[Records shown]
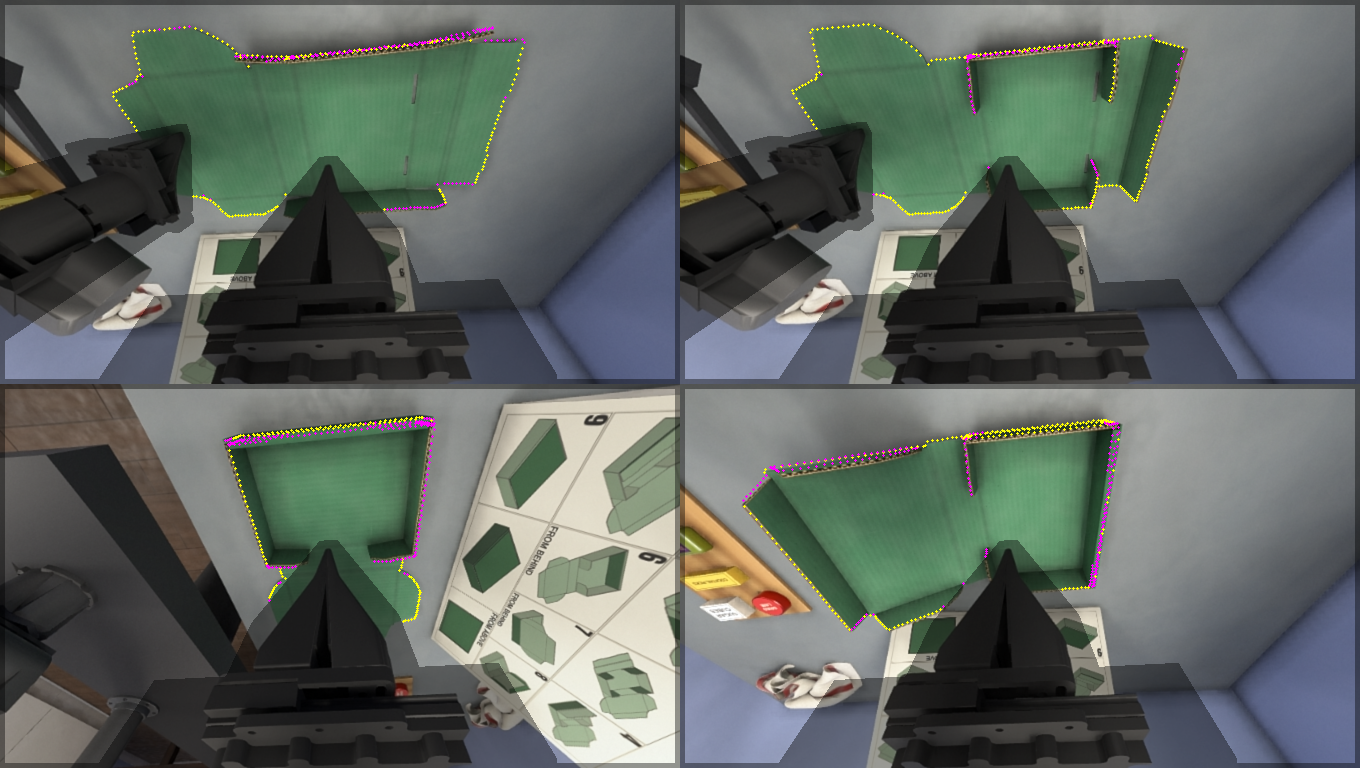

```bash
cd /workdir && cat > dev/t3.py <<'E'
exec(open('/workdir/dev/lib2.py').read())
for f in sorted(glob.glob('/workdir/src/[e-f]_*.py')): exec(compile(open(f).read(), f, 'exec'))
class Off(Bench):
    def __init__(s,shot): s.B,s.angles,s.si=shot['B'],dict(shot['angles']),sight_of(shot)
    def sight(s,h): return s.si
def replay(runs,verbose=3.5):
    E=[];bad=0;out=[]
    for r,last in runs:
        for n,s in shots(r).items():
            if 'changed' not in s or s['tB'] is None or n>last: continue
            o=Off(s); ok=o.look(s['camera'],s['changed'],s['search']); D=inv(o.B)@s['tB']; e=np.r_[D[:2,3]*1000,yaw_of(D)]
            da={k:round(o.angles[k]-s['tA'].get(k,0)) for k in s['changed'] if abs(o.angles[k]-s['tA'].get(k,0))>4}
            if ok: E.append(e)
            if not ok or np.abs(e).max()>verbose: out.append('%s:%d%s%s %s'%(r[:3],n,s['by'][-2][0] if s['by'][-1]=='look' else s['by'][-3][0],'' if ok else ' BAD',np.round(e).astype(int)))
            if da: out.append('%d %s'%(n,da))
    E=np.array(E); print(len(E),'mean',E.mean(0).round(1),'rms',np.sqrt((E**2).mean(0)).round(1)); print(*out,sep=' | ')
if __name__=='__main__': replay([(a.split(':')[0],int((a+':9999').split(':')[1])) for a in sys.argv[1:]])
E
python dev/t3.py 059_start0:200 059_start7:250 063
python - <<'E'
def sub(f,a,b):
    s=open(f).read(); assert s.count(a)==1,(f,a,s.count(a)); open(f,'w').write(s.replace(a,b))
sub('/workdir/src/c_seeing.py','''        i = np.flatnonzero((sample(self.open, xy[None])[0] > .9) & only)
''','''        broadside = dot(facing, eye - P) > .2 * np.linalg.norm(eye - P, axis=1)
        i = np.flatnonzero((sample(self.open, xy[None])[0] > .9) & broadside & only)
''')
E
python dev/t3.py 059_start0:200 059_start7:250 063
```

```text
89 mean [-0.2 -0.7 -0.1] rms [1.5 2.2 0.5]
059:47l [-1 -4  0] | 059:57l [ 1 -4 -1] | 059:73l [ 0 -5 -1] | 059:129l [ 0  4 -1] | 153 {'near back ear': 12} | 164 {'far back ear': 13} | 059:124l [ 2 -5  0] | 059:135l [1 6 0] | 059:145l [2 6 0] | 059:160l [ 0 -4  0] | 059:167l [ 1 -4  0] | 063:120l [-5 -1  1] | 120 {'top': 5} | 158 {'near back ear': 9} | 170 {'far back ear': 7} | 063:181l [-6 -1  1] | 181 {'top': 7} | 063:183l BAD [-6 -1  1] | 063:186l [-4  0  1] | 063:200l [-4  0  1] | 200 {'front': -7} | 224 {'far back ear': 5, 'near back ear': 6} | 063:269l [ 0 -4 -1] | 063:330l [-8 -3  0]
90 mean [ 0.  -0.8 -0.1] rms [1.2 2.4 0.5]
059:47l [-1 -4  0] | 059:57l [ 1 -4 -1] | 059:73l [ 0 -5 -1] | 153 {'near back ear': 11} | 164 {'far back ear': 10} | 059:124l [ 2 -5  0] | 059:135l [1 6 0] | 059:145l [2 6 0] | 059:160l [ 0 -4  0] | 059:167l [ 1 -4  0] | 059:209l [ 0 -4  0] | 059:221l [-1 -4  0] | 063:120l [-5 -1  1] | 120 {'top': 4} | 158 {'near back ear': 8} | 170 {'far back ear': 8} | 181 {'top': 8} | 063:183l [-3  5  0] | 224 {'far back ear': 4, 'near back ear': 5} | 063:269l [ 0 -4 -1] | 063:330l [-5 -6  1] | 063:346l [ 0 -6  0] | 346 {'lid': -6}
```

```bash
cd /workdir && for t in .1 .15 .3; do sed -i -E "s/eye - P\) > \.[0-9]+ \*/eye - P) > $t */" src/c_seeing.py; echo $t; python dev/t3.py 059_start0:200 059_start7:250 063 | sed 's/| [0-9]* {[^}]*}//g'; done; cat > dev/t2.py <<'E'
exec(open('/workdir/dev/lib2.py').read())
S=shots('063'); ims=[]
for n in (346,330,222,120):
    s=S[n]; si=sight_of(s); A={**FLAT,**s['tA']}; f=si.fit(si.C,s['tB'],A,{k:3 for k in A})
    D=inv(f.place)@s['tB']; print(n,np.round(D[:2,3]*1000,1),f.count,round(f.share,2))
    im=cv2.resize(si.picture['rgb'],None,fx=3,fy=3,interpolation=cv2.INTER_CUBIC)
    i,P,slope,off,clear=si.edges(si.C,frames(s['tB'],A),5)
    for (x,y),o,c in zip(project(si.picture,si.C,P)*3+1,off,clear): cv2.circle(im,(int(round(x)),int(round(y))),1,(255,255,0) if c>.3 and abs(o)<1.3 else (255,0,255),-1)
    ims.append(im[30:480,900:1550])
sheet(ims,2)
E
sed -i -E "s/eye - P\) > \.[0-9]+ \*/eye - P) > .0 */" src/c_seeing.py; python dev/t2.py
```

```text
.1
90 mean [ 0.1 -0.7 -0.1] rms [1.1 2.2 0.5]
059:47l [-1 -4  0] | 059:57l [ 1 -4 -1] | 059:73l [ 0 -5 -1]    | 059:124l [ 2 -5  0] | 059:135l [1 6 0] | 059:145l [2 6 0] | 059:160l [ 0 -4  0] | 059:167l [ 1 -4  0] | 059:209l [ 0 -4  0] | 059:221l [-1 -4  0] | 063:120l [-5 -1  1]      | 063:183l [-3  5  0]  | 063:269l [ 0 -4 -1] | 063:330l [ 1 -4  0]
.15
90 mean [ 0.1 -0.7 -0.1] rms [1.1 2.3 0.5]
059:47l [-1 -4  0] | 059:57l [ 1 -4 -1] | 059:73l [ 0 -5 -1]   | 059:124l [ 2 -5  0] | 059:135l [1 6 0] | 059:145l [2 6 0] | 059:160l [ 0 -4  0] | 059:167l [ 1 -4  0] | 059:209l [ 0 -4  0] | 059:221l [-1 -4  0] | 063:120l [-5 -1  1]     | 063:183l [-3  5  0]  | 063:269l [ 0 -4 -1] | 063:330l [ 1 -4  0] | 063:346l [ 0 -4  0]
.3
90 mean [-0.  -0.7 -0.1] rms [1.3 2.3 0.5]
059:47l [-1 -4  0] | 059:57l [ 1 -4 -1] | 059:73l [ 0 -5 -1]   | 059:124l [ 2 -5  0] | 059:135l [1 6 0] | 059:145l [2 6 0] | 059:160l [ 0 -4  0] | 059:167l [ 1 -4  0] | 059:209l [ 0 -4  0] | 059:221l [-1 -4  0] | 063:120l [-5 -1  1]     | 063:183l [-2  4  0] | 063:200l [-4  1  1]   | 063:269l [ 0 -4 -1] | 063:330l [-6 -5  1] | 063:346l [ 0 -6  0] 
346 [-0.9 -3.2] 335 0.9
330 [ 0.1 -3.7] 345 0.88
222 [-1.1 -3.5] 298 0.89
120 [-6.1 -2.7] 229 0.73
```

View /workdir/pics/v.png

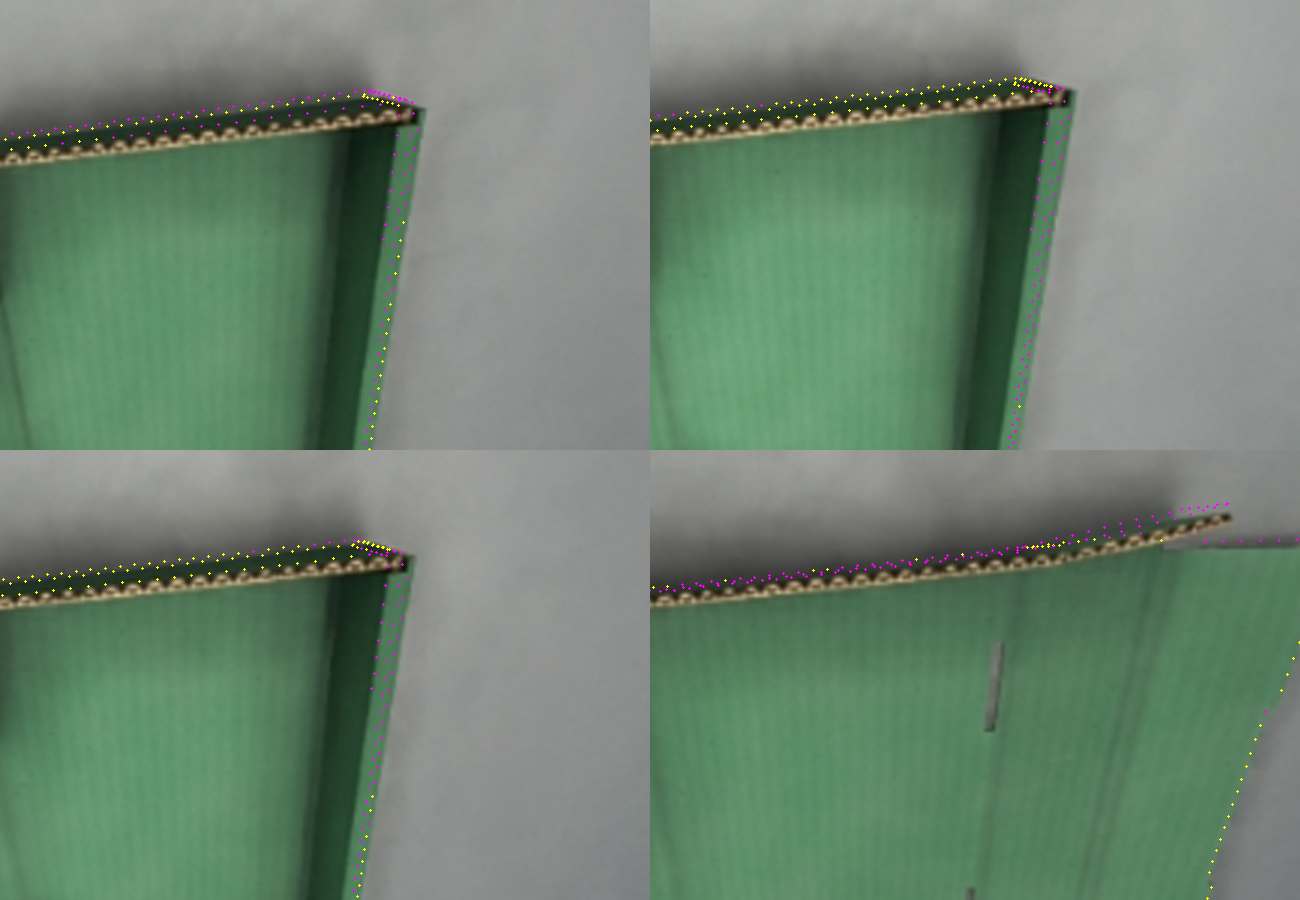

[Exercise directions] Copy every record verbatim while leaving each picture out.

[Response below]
```bash
cd /workdir && cat > dev/t3.py <<'E'
exec(open('/workdir/dev/lib2.py').read())
for f in sorted(glob.glob('/workdir/src/[e-f]_*.py')): exec(compile(open(f).read(), f, 'exec'))
class Off(Bench):
    def __init__(s,shot): s.B,s.angles,s.si=shot['B'],dict(shot['angles']),sight_of(shot)
    def sight(s,h): return s.si
def replay(runs,verbose=3.5):
    E=[];bad=0;out=[]
    for r,last in runs:
        for n,s in shots(r).items():
            if 'changed' not in s or s['tB'] is None or n>last: continue
            o=Off(s); ok=o.look(s['camera'],s['changed'],s['search']); D=inv(o.B)@s['tB']; e=np.r_[D[:2,3]*1000,yaw_of(D)]
            da={k:round(o.angles[k]-s['tA'].get(k,0)) for k in s['changed'] if abs(o.angles[k]-s['tA'].get(k,0))>4}
            if ok: E.append(e)
            if not ok or np.abs(e).max()>verbose: out.append('%s:%d%s%s %s'%(r[:3],n,s['by'][-2][0] if s['by'][-1]=='look' else s['by'][-3][0],'' if ok else ' BAD',np.round(e).astype(int)))
            if da: out.append('%d %s'%(n,da))
    E=np.array(E); print(len(E),'mean',E.mean(0).round(1),'rms',np.sqrt((E**2).mean(0)).round(1)); print(*out,sep=' | ')
if __name__=='__main__': replay([(a.split(':')[0],int((a+':9999').split(':')[1])) for a in sys.argv[1:]])
E
python dev/t3.py 059_start0:200 059_start7:250 063
python - <<'E'
def sub(f,a,b):
    s=open(f).read(); assert s.count(a)==1,(f,a,s.count(a)); open(f,'w').write(s.replace(a,b))
sub('/workdir/src/c_seeing.py','''        i = np.flatnonzero((sample(self.open, xy[None])[0] > .9) & only)
''','''        broadside = dot(facing, eye - P) > .2 * np.linalg.norm(eye - P, axis=1)
        i = np.flatnonzero((sample(self.open, xy[None])[0] > .9) & broadside & only)
''')
E
python dev/t3.py 059_start0:200 059_start7:250 063
```

```text
89 mean [-0.2 -0.7 -0.1] rms [1.5 2.2 0.5]
059:47l [-1 -4  0] | 059:57l [ 1 -4 -1] | 059:73l [ 0 -5 -1] | 059:129l [ 0  4 -1] | 153 {'near back ear': 12} | 164 {'far back ear': 13} | 059:124l [ 2 -5  0] | 059:135l [1 6 0] | 059:145l [2 6 0] | 059:160l [ 0 -4  0] | 059:167l [ 1 -4  0] | 063:120l [-5 -1  1] | 120 {'top': 5} | 158 {'near back ear': 9} | 170 {'far back ear': 7} | 063:181l [-6 -1  1] | 181 {'top': 7} | 063:183l BAD [-6 -1  1] | 063:186l [-4  0  1] | 063:200l [-4  0  1] | 200 {'front': -7} | 224 {'far back ear': 5, 'near back ear': 6} | 063:269l [ 0 -4 -1] | 063:330l [-8 -3  0]
90 mean [ 0.  -0.8 -0.1] rms [1.2 2.4 0.5]
059:47l [-1 -4  0] | 059:57l [ 1 -4 -1] | 059:73l [ 0 -5 -1] | 153 {'near back ear': 11} | 164 {'far back ear': 10} | 059:124l [ 2 -5  0] | 059:135l [1 6 0] | 059:145l [2 6 0] | 059:160l [ 0 -4  0] | 059:167l [ 1 -4  0] | 059:209l [ 0 -4  0] | 059:221l [-1 -4  0] | 063:120l [-5 -1  1] | 120 {'top': 4} | 158 {'near back ear': 8} | 170 {'far back ear': 8} | 181 {'top': 8} | 063:183l [-3  5  0] | 224 {'far back ear': 4, 'near back ear': 5} | 063:269l [ 0 -4 -1] | 063:330l [-5 -6  1] | 063:346l [ 0 -6  0] | 346 {'lid': -6}
```

```bash
cd /workdir && for t in .1 .15 .3; do sed -i -E "s/eye - P\) > \.[0-9]+ \*/eye - P) > $t */" src/c_seeing.py; echo $t; python dev/t3.py 059_start0:200 059_start7:250 063 | sed 's/| [0-9]* {[^}]*}//g'; done; cat > dev/t2.py <<'E'
exec(open('/workdir/dev/lib2.py').read())
S=shots('063'); ims=[]
for n in (346,330,222,120):
    s=S[n]; si=sight_of(s); A={**FLAT,**s['tA']}; f=si.fit(si.C,s['tB'],A,{k:3 for k in A})
    D=inv(f.place)@s['tB']; print(n,np.round(D[:2,3]*1000,1),f.count,round(f.share,2))
    im=cv2.resize(si.picture['rgb'],None,fx=3,fy=3,interpolation=cv2.INTER_CUBIC)
    i,P,slope,off,clear=si.edges(si.C,frames(s['tB'],A),5)
    for (x,y),o,c in zip(project(si.picture,si.C,P)*3+1,off,clear): cv2.circle(im,(int(round(x)),int(round(y))),1,(255,255,0) if c>.3 and abs(o)<1.3 else (255,0,255),-1)
    ims.append(im[30:480,900:1550])
sheet(ims,2)
E
sed -i -E "s/eye - P\) > \.[0-9]+ \*/eye - P) > .0 */" src/c_seeing.py; python dev/t2.py
```

```text
.1
90 mean [ 0.1 -0.7 -0.1] rms [1.1 2.2 0.5]
059:47l [-1 -4  0] | 059:57l [ 1 -4 -1] | 059:73l [ 0 -5 -1]    | 059:124l [ 2 -5  0] | 059:135l [1 6 0] | 059:145l [2 6 0] | 059:160l [ 0 -4  0] | 059:167l [ 1 -4  0] | 059:209l [ 0 -4  0] | 059:221l [-1 -4  0] | 063:120l [-5 -1  1]      | 063:183l [-3  5  0]  | 063:269l [ 0 -4 -1] | 063:330l [ 1 -4  0]
.15
90 mean [ 0.1 -0.7 -0.1] rms [1.1 2.3 0.5]
059:47l [-1 -4  0] | 059:57l [ 1 -4 -1] | 059:73l [ 0 -5 -1]   | 059:124l [ 2 -5  0] | 059:135l [1 6 0] | 059:145l [2 6 0] | 059:160l [ 0 -4  0] | 059:167l [ 1 -4  0] | 059:209l [ 0 -4  0] | 059:221l [-1 -4  0] | 063:120l [-5 -1  1]     | 063:183l [-3  5  0]  | 063:269l [ 0 -4 -1] | 063:330l [ 1 -4  0] | 063:346l [ 0 -4  0]
.3
90 mean [-0.  -0.7 -0.1] rms [1.3 2.3 0.5]
059:47l [-1 -4  0] | 059:57l [ 1 -4 -1] | 059:73l [ 0 -5 -1]   | 059:124l [ 2 -5  0] | 059:135l [1 6 0] | 059:145l [2 6 0] | 059:160l [ 0 -4  0] | 059:167l [ 1 -4  0] | 059:209l [ 0 -4  0] | 059:221l [-1 -4  0] | 063:120l [-5 -1  1]     | 063:183l [-2  4  0] | 063:200l [-4  1  1]   | 063:269l [ 0 -4 -1] | 063:330l [-6 -5  1] | 063:346l [ 0 -6  0] 
346 [-0.9 -3.2] 335 0.9
330 [ 0.1 -3.7] 345 0.88
222 [-1.1 -3.5] 298 0.89
120 [-6.1 -2.7] 229 0.73
```

View /workdir/pics/v.png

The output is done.